IPAM behavior across AZs

Superphenix IPAM is scoped per availability zone (AZ). Superphenix receives one or more IP ranges (pools) and allocates addresses from those ranges to VMs, NAT gateways, containers, and other workloads/services in that AZ. If you configure overlapping ranges in different AZs, Superphenix does not provide global deduplication across AZs for those allocations and does not guarantee non-overlap between AZs.

For disaster recovery between AZs, Superphenix expects public workload IPs to remain consistent during failover. In practice, each AZ network should be designed so it can carry the same public ranges, while only the local IPAM allocates addresses to workloads running in that AZ.
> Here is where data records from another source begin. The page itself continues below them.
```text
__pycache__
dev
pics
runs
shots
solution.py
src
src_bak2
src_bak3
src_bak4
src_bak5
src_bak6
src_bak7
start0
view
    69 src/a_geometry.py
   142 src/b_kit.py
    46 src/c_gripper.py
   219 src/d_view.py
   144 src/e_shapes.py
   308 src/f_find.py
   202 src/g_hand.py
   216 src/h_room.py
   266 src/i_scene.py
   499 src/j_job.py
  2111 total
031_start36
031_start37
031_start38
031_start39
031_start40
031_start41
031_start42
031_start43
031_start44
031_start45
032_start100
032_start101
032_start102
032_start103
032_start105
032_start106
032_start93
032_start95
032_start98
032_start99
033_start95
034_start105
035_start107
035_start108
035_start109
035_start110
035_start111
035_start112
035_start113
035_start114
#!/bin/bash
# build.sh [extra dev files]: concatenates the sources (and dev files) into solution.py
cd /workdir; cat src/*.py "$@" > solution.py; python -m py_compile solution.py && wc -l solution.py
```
The most practical approach is usually BGP:

• Keep one primary public range associated with each AZ for local provisioning
• Allow route advertisement of that range toward peer/remote AZs
• During failover, keep announcing the relevant public IPs from the remote AZ where workloads are restarted
• Avoid using the same range for active local provisioning in multiple AZs at the same time; this helps prevent IP conflicts

This model preserves workload addressing during recovery while keeping day-to-day allocation boundaries clear.

Cross-AZ replication bandwidth

For cross-AZ traffic (storage replication, backups, and failovers), plan at least 10 Gb/s between AZs as a practical minimum baseline.

Lower bandwidth can significantly increase recovery windows and replication lag under load.

Advanced use: public IP ranges

For advanced networking designs, you can provide public IP ranges to Superphenix so public addresses can be assigned directly to:

• Virtual machines
• NAT gateways

This can reduce translation layers for internet-facing workloads and simplify some ingress patterns when public addressing is part of the target architecture.